Pourtant, des données histologiques sont disponibles dans la littérature sur les interfaces autres que l'interface os/implant. Lorsqu'un implant est posé au contact de la dentine ou du cément, une structure biologique néoformée se met en place dans les espaces laissés libres (pour une revue de la littérature, voir Belinchón Sánchez, 2014). La stabilité de l'implant est le résultat non seulement d'un ancrage biomécanique mais aussi d'un ancrage biologique secondaire. C'est ce qui nous a poussé à introduire le concept d'intégration minérale afin de rendre compte de la réalité biologique d'une interface mixte à la surface implantaire, interface os/implant conforme à l'ostéo-intégration et interface néocément/implant non conforme (Szmukler-Moncler et al., 2012). C'est d'ailleurs à ce même principe que répond la technique du socket-shield mise au point par Hürzeler et al. (Hürzeler et al., 2010), ultérieurement documentée histologiquement (Bäumer et al., 2015) et usitée cliniquement (Degorce, 2017). Elle consiste à maintenir une coque de tissu radiculaire dans l'alvéole d'extraction au contact de l'implant qui la restaure.

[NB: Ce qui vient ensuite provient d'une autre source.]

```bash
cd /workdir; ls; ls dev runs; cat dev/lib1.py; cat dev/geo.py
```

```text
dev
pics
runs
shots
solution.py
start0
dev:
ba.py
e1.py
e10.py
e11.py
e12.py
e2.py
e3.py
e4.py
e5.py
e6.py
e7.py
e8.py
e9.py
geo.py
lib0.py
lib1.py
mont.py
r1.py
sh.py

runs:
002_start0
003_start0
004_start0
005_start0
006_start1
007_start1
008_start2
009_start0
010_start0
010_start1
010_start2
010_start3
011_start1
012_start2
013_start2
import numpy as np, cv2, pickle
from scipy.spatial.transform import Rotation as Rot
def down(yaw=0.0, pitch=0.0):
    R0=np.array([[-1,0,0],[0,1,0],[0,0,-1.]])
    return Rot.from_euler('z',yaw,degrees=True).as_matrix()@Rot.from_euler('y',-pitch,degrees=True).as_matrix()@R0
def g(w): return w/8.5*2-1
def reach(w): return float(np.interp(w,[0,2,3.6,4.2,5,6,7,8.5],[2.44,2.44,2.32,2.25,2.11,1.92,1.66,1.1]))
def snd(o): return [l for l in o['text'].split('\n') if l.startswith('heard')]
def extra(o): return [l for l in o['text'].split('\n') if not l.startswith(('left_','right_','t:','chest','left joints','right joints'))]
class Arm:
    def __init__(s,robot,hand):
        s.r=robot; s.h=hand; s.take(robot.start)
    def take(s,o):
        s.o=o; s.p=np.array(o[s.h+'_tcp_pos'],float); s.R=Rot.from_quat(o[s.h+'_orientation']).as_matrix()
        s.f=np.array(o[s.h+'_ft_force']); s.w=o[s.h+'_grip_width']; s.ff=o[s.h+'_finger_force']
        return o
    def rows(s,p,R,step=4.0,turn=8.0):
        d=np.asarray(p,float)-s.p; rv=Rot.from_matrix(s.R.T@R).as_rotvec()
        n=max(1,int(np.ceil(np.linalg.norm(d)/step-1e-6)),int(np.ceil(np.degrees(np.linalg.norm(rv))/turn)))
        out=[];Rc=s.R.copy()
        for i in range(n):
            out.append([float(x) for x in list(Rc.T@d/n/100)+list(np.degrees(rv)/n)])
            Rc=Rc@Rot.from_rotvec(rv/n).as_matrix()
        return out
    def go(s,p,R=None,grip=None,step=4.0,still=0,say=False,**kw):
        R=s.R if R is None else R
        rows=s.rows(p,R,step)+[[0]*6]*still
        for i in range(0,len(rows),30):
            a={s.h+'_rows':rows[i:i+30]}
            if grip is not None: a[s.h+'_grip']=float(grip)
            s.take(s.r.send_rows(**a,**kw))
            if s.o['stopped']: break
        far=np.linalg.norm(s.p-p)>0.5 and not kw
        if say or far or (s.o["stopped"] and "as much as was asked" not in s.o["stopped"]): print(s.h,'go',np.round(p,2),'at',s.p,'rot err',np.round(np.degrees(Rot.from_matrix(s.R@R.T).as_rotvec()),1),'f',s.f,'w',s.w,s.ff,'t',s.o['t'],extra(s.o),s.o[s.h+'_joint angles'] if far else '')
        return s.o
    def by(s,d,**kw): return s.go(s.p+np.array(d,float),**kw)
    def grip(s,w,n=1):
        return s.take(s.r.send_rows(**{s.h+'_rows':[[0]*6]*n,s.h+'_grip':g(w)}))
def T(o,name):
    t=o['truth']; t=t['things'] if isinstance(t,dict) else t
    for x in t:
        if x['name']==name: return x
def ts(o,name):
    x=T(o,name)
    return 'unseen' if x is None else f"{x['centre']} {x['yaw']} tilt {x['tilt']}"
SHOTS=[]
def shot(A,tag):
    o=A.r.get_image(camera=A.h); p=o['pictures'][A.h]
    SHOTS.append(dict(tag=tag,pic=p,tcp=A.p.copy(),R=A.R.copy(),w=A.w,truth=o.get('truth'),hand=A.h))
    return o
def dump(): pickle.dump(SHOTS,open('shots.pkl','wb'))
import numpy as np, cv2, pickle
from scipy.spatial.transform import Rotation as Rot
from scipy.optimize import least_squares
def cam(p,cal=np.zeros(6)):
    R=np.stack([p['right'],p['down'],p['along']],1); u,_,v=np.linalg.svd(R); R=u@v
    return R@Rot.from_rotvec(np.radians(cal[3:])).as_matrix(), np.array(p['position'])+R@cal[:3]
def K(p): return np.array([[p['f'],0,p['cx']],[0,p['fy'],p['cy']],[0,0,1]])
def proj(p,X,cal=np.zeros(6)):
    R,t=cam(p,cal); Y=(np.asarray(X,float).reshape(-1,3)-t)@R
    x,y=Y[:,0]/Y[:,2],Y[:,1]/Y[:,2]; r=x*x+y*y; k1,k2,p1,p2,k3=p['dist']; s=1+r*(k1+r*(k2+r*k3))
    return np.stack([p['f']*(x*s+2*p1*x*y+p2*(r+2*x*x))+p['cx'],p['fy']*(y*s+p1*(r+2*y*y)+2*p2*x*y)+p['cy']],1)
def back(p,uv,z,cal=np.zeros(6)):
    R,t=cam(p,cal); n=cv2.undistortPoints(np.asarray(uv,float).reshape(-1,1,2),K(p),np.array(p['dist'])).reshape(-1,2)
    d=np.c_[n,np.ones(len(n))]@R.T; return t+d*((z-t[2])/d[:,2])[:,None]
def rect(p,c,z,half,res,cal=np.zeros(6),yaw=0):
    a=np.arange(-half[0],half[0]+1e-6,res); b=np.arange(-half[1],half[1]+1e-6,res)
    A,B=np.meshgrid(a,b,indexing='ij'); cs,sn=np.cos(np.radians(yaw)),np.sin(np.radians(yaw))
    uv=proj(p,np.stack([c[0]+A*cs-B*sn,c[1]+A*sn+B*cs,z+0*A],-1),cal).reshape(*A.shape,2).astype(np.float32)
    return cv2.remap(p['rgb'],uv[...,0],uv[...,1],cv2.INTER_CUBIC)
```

L'objet de cet article était de décrire la technique de l'implant trans-corono-radiculaire destiné à traiter l'édentement causé par la présence d'une dent incluse absente de l'arcade. En l'absence d'échec, les premiers résultats étaient prometteurs. Cependant, comme pour toute nouvelle technique, des échecs finissent par survenir. L'important est de comprendre leur origine afin de savoir que faire ou ne pas faire afin de les éviter.
Dans l'immédiat, cette technique ne peut certainement pas être reprise par tous les cliniciens pratiquant l'implantologie. Elle nécessite au préalable une documentation clinique portant sur une cohorte plus vaste de patients. Néanmoins, le fait de prendre connaissance du recul clinique ainsi que de l'analyse des échecs permettra aux praticiens aguerris de disposer d'une arme supplémentaire dans leur arsenal pour traiter certains cas qu'ils jugeront exceptionnels.
Ce protocole non conventionnel montre aussi que des concepts acceptés comme « allant de soi », tel celui de l'ostéo-intégration, et qui semblent immuables peuvent encore être remis en question en implantologie. L'intégration minérale annonce peut-être un futur changement de paradigme (Szmukler-Moncler et al., 2012, 2014).